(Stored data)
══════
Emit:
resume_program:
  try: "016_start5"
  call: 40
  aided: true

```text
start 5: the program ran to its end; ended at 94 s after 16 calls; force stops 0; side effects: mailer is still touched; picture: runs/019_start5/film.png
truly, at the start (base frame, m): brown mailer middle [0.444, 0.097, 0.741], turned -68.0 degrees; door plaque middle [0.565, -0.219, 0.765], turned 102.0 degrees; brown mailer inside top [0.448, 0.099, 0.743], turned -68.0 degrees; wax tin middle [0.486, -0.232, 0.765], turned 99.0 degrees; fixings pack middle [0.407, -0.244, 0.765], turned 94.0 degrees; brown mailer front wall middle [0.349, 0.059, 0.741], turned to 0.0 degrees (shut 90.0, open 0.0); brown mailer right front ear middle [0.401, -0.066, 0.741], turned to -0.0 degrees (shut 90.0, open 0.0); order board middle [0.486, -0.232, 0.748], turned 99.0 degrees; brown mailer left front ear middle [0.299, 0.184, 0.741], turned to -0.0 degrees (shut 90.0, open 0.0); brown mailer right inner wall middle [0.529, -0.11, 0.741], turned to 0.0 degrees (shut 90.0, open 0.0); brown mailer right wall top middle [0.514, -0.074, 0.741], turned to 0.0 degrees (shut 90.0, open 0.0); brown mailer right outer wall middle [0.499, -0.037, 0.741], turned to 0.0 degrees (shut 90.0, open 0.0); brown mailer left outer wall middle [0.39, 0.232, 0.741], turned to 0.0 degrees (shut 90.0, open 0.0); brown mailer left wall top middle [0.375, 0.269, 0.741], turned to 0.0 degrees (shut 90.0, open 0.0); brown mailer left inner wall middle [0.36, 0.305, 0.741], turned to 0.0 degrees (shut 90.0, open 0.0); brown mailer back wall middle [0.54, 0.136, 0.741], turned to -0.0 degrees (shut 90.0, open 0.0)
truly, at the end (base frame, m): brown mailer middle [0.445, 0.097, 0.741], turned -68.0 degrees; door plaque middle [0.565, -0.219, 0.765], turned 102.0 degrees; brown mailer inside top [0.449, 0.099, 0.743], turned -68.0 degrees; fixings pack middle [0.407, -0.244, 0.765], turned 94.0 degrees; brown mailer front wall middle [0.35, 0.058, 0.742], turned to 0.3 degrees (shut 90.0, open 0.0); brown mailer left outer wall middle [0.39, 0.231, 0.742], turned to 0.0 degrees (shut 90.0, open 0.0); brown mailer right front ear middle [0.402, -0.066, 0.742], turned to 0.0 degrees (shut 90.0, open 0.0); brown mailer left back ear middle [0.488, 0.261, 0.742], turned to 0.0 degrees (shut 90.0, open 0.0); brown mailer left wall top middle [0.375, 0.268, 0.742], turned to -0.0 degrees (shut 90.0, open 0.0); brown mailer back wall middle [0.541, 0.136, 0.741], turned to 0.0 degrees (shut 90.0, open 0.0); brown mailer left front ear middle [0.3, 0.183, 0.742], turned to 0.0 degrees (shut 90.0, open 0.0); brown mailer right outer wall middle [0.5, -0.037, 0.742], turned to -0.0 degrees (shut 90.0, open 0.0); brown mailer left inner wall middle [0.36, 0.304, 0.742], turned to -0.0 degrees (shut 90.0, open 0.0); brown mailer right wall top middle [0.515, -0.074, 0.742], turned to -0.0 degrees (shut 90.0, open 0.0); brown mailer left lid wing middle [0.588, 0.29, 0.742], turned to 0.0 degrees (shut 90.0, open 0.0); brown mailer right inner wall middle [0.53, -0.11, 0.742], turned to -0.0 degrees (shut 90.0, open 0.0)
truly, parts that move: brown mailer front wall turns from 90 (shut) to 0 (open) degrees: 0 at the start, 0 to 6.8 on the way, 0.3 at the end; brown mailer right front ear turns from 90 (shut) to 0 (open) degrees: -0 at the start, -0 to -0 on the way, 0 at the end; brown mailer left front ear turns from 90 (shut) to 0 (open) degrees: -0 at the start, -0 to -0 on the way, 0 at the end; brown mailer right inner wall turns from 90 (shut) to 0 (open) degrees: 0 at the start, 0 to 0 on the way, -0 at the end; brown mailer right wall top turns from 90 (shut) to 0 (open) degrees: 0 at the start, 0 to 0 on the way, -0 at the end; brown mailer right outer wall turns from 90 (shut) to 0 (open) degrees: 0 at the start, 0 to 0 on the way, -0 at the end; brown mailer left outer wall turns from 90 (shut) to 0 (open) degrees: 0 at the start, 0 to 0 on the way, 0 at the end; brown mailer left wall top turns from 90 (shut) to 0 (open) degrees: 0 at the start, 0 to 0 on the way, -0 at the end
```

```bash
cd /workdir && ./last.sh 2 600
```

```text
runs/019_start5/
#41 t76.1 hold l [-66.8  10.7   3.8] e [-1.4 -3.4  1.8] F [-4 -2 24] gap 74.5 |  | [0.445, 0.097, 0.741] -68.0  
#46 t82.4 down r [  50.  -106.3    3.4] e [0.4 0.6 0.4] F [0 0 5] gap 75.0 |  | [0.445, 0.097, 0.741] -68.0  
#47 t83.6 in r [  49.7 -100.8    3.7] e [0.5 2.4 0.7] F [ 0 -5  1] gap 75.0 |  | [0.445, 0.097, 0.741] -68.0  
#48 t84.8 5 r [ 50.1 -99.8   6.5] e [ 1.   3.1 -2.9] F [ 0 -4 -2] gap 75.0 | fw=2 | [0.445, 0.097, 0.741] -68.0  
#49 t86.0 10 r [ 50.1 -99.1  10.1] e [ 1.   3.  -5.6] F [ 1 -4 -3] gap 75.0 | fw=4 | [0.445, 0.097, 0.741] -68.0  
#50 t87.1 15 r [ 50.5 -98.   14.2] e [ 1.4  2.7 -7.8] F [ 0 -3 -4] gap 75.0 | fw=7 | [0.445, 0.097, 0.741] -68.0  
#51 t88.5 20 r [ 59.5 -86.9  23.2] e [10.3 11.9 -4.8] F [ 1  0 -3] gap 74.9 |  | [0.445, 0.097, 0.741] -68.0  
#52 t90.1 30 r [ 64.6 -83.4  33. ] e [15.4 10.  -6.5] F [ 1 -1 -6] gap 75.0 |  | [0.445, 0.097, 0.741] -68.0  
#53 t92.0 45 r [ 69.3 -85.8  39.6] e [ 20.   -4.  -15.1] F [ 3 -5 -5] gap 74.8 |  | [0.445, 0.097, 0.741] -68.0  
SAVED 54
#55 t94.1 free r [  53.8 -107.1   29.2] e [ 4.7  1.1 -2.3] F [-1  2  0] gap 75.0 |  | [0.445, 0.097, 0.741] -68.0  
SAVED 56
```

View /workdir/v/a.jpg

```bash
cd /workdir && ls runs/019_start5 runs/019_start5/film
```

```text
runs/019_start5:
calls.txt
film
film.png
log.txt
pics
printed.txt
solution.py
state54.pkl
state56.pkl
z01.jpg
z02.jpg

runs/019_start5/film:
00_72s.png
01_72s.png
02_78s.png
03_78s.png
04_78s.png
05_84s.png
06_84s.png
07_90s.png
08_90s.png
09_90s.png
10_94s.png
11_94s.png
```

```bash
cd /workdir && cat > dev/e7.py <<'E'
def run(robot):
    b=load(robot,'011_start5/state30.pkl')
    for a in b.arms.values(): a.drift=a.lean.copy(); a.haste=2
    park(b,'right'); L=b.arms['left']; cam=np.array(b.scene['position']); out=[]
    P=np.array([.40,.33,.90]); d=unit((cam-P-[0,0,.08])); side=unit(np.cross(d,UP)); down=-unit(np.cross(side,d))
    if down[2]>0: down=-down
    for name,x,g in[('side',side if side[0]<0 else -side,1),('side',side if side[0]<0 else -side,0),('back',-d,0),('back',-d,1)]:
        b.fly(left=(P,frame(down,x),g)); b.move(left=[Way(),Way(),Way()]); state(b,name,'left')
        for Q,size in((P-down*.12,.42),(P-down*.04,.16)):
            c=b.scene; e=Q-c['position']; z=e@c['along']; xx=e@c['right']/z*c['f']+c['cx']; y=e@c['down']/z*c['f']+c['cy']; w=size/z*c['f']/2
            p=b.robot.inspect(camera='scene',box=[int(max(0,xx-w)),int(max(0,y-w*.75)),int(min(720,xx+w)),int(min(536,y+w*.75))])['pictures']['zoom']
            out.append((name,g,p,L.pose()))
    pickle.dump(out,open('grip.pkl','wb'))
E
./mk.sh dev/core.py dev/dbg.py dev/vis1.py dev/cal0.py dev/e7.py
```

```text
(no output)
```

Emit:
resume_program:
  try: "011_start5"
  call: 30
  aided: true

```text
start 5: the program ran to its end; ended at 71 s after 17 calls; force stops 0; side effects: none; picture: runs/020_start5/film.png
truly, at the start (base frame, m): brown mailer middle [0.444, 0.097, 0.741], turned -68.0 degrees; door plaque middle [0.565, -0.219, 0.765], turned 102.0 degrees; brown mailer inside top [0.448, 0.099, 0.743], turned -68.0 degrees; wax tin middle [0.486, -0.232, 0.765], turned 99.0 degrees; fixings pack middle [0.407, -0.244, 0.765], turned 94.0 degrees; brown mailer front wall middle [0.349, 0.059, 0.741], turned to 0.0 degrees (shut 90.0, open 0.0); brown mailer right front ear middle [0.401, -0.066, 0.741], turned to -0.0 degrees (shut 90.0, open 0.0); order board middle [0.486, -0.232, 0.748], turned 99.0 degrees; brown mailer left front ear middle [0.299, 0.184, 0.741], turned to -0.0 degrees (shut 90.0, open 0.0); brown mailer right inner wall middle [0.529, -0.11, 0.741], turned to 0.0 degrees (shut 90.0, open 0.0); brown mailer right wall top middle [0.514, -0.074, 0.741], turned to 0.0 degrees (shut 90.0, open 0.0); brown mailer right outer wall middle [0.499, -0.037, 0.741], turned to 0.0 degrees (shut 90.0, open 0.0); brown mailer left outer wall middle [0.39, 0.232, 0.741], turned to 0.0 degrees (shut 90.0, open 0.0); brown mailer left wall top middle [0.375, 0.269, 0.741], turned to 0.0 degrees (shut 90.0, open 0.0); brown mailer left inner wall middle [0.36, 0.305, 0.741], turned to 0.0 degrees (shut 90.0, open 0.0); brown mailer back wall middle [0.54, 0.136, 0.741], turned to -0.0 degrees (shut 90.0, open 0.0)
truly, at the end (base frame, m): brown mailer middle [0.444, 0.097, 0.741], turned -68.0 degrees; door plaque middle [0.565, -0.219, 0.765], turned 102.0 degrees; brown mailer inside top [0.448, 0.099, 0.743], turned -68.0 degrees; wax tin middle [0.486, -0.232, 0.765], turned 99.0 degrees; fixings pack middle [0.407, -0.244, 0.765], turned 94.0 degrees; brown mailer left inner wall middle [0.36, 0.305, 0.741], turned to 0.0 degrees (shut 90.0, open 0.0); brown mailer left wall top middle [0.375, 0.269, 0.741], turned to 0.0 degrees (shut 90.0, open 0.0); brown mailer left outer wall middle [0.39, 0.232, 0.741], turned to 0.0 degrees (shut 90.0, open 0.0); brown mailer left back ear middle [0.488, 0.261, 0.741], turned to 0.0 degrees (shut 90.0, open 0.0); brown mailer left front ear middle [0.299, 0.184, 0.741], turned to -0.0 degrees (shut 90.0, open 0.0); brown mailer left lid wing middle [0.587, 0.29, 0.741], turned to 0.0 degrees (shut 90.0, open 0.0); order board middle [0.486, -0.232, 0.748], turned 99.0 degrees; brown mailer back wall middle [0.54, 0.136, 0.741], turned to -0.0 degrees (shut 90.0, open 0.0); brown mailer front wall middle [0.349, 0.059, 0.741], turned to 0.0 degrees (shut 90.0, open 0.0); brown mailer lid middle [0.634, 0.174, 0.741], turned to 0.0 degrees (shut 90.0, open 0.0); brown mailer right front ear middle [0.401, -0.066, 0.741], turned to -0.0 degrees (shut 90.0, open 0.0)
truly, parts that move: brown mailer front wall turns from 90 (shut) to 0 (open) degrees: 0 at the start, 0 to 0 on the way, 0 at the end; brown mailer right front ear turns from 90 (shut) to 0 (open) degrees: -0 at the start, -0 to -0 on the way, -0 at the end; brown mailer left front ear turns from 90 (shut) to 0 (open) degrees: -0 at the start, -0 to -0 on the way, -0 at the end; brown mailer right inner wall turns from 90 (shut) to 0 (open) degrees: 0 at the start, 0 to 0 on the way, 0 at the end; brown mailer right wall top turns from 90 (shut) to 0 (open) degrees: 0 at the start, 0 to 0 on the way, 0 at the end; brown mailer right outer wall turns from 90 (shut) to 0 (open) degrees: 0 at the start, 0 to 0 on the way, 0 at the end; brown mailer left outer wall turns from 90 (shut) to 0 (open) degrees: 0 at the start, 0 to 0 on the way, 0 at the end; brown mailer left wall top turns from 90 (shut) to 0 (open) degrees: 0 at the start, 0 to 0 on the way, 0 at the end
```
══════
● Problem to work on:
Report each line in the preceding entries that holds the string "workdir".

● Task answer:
cd /workdir && ./last.sh 2 600
View /workdir/v/a.jpg
cd /workdir && ls runs/019_start5 runs/019_start5/film
cd /workdir && cat > dev/e7.py <<'E'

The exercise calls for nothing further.